I consider religious bigotry a great evil. The SPLC targets organizations specifically because they believe the words of the Bible and Jesus Himself on the topic of marriage. If you hold traditional views on marriage, by definition the SPLC considers you a “hater” without a legitimate right to participate in the public debate over marriage.
I easily extrapolate, and it’s a natural conclusion, that the major corporations that are donating millions of dollars, such as JP Morgan Chase and Apple, agree with the SPLC’s specific beliefs about Christians.
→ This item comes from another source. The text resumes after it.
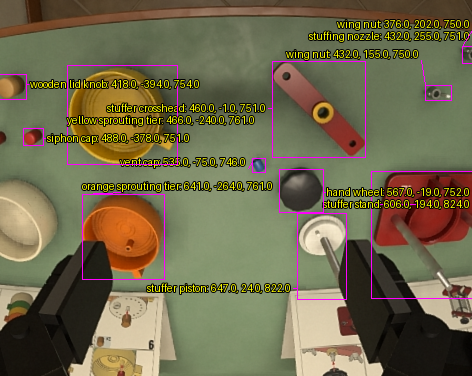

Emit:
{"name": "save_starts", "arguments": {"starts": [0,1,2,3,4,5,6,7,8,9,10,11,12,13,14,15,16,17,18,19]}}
I find these beliefs to be outside the mainstream, and hurtful to the millions of Christians who hold to the historic view of marriage as between a man and a woman.
Brilliant writer Kimberly Strassel summed it up best in a recent Wall Street Journal piece:
“An honest outfit tracking violent groups would keep to straightforward descriptions and facts. Instead, the SPLC’s descriptions of people are brutally partisan, full of half-truths and vitriol designed to inspire fury.”
If JP Morgan Chase wants to fund this bigotry, then I want no part of JPMorgan Chase.
Next up: Apple. I just decided that despite my affection for made-in-the-USA products, and the iPhone in particular, I am going to buy a smartphone from one of the Asian firms that make competing phones.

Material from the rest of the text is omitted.